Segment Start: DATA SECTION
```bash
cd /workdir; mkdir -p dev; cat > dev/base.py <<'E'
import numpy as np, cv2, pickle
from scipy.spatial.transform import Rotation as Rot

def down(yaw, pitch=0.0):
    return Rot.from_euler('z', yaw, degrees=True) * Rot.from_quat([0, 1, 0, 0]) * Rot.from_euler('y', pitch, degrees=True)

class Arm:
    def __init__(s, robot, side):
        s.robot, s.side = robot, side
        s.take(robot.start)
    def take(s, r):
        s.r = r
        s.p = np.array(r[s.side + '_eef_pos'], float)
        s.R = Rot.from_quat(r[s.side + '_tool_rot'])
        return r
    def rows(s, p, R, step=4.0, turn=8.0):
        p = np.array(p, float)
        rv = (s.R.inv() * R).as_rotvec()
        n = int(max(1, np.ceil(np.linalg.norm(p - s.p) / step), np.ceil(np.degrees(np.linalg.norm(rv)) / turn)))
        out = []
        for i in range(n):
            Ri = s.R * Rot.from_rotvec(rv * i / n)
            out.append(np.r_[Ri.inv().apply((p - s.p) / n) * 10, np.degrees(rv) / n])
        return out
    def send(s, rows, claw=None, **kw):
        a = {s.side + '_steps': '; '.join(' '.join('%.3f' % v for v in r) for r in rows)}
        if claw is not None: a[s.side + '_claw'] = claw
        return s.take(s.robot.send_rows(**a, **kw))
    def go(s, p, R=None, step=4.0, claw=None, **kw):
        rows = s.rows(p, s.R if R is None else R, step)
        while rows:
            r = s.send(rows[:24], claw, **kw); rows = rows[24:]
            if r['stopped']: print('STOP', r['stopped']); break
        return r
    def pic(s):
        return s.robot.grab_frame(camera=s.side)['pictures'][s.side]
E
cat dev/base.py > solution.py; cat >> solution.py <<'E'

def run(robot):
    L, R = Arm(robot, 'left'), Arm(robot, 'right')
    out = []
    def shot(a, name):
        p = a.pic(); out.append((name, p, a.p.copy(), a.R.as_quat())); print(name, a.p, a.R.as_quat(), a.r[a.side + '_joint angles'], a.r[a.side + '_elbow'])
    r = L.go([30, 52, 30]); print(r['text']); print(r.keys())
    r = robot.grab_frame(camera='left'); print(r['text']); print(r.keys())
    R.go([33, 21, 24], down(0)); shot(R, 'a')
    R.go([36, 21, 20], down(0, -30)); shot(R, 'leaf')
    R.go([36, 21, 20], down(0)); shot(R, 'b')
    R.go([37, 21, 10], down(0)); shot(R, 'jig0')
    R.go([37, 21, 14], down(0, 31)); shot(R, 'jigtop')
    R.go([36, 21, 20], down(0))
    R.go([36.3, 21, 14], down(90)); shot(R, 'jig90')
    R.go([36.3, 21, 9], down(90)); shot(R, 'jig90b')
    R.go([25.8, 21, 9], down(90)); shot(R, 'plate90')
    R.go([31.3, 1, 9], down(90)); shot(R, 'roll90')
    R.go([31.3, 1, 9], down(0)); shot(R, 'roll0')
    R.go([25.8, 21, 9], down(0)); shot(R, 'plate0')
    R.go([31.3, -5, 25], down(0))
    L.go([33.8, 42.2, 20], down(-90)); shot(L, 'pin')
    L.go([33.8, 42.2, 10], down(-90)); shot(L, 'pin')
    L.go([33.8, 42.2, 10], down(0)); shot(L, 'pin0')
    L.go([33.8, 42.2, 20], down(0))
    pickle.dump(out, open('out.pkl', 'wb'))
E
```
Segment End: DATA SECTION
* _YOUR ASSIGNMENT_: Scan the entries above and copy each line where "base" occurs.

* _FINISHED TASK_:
cd /workdir; mkdir -p dev; cat > dev/base.py <<'E'
cat dev/base.py > solution.py; cat >> solution.py <<'E'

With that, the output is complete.